Fong Yue Ting v. U.S. (1893)

Author: Horace Gray

Topic: Immigration & National Security

An order of deportation is not a punishment for a crime, and this does not deprive a foreign national of life, liberty, or property without due process of law. Deciding whether foreign nationals may be permitted to stay in the U.S. falls within the authority of the political departments of the government, and courts cannot express opinions on the wisdom, policy, or justice of measures enacted by Congress in this area.


Nishimura Ekiu v.

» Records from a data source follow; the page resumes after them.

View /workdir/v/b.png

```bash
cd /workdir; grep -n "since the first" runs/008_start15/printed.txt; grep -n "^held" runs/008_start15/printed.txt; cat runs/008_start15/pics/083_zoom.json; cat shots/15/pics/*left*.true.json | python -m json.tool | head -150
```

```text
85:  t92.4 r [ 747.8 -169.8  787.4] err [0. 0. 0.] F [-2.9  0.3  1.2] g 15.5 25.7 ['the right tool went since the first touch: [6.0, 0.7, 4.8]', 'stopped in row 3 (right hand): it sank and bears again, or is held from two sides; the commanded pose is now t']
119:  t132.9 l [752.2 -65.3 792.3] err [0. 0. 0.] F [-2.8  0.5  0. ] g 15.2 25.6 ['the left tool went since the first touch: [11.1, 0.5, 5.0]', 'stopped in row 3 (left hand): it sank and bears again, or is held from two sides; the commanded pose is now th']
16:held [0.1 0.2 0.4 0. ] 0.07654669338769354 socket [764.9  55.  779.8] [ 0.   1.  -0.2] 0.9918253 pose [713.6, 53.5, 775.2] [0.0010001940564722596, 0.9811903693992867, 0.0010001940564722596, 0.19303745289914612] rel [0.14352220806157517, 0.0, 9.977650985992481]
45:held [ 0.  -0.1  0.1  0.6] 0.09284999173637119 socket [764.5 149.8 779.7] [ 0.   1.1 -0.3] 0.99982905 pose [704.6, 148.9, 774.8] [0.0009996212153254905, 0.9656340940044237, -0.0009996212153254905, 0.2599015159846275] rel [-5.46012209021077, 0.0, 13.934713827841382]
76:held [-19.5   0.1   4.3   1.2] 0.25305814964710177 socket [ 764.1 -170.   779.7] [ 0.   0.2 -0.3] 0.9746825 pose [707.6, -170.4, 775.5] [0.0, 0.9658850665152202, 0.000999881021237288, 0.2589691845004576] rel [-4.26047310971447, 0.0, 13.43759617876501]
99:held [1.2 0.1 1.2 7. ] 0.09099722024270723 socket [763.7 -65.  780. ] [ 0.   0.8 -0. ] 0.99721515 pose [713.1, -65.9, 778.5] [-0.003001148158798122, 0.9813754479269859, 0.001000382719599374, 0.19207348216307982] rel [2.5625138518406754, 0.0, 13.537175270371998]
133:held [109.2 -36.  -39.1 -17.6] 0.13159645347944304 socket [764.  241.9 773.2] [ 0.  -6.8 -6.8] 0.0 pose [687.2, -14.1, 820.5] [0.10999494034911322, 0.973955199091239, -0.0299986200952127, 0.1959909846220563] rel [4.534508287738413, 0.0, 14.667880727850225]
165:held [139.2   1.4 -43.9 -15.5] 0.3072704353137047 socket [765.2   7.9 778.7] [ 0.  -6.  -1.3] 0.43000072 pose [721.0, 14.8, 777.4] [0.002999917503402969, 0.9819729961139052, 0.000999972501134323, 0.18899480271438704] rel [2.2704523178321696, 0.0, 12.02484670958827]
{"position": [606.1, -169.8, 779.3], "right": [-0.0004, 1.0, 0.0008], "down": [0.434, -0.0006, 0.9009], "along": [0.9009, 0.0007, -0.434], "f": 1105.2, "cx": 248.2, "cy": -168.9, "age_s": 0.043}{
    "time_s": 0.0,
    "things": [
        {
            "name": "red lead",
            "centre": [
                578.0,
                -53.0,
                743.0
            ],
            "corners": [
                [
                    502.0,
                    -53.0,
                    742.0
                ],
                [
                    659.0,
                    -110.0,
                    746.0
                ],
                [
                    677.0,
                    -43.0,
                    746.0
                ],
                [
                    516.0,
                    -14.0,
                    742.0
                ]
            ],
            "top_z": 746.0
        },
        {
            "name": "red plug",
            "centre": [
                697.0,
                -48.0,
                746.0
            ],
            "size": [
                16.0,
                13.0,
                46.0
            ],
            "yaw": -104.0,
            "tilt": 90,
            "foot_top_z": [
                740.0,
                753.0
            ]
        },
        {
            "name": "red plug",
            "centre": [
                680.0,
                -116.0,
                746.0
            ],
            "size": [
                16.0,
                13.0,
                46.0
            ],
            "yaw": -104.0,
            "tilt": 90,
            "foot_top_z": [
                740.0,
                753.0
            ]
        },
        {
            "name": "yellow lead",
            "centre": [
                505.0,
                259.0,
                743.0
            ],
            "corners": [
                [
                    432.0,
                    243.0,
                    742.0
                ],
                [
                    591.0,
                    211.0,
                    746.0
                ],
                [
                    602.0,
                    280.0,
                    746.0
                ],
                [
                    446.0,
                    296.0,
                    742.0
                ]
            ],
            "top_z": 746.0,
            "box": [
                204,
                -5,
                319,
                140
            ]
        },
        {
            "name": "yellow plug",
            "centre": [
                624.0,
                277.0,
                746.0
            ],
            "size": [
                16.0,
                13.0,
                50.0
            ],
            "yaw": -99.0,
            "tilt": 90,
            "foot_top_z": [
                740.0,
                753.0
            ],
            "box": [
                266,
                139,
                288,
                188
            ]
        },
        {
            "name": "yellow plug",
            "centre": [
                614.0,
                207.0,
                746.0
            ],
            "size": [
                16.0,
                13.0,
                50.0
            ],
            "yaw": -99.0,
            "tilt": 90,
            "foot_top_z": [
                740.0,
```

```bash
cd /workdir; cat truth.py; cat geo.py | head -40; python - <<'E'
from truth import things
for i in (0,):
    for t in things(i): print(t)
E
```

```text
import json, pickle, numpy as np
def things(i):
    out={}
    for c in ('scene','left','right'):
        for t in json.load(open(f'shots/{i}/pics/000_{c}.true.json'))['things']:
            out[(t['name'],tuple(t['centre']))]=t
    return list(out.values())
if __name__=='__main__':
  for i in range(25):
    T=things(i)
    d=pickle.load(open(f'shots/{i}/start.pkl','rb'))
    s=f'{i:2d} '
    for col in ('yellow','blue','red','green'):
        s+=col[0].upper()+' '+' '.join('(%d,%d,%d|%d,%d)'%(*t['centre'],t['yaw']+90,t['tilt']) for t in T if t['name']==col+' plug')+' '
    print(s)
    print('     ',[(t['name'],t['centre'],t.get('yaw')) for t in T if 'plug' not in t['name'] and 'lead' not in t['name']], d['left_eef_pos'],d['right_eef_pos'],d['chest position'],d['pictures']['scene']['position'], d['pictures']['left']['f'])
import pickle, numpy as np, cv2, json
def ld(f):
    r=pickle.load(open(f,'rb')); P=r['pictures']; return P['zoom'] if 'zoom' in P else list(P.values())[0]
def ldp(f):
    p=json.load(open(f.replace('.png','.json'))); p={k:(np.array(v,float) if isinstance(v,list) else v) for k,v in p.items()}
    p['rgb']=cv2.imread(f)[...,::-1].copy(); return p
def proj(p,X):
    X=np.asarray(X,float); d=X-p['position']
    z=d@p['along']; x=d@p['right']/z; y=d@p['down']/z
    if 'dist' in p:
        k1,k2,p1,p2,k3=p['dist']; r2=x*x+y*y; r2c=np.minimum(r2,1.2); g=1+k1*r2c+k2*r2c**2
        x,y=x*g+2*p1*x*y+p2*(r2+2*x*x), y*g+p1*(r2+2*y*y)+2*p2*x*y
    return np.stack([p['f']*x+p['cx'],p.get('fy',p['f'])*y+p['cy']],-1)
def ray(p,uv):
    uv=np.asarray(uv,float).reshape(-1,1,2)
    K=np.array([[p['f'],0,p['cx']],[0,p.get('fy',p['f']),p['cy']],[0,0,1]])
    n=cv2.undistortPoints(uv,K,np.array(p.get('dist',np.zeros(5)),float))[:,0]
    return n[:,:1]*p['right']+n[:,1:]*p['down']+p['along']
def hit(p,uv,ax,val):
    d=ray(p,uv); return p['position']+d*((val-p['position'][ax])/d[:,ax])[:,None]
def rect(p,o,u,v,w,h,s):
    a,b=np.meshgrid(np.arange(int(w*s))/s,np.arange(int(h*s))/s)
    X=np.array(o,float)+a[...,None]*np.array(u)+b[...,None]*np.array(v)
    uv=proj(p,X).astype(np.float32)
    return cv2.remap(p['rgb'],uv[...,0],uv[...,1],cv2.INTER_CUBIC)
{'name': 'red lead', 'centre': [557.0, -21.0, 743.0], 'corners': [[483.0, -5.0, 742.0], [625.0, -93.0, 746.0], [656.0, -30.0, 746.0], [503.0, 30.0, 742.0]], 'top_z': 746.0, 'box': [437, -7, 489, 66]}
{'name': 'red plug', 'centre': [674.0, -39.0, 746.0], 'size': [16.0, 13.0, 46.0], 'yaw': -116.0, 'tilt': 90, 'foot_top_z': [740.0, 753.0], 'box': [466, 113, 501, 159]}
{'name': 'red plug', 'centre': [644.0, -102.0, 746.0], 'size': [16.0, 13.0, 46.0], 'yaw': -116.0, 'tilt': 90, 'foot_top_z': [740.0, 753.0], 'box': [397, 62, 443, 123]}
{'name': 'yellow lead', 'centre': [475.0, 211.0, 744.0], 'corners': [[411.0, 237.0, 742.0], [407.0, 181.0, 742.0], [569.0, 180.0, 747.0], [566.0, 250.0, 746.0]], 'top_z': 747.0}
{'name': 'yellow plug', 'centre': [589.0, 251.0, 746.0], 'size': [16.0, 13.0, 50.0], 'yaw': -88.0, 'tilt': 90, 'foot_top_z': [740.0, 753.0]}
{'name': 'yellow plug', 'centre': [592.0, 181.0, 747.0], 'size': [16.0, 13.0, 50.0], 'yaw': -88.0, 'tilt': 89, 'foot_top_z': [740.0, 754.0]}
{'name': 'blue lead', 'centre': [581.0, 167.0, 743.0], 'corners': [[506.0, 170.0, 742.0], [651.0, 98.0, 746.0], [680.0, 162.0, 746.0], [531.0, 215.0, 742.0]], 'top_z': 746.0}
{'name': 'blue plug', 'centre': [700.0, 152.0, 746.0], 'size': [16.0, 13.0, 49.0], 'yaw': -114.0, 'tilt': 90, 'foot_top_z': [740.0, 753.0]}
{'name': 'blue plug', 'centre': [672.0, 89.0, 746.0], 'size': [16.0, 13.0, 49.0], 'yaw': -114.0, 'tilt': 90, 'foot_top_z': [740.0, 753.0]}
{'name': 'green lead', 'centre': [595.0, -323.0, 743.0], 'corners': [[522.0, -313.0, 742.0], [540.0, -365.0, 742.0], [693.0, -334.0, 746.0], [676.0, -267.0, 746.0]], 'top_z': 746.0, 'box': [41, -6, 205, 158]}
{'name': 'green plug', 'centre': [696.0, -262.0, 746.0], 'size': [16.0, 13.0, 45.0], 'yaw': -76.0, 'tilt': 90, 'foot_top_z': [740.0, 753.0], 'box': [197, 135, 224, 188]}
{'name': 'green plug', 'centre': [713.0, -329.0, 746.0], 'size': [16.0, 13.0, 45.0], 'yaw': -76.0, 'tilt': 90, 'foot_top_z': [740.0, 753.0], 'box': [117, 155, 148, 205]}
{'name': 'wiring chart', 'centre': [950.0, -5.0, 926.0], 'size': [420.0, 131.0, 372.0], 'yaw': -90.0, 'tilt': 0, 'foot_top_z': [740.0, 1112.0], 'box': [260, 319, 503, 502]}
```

U.S. (1892)

Author: Horace Gray

Topic: Immigration & National Security

It is not within the province of the judiciary to order that foreigners who have never been naturalized, nor acquired any domicile or residence within the U.S., nor even been admitted into the U.S. pursuant to law, shall be permitted to enter in opposition to the constitutional and lawful measures of the legislative and executive branches of the national government.


Chae Chan Ping v. U.S. (1889)

Author: Stephen Johnson Field

Topic: Immigration & National Security

The power of Congress to exclude foreign nationals from the U.S. is an incident of sovereignty that cannot be surrendered by the treaty-making power.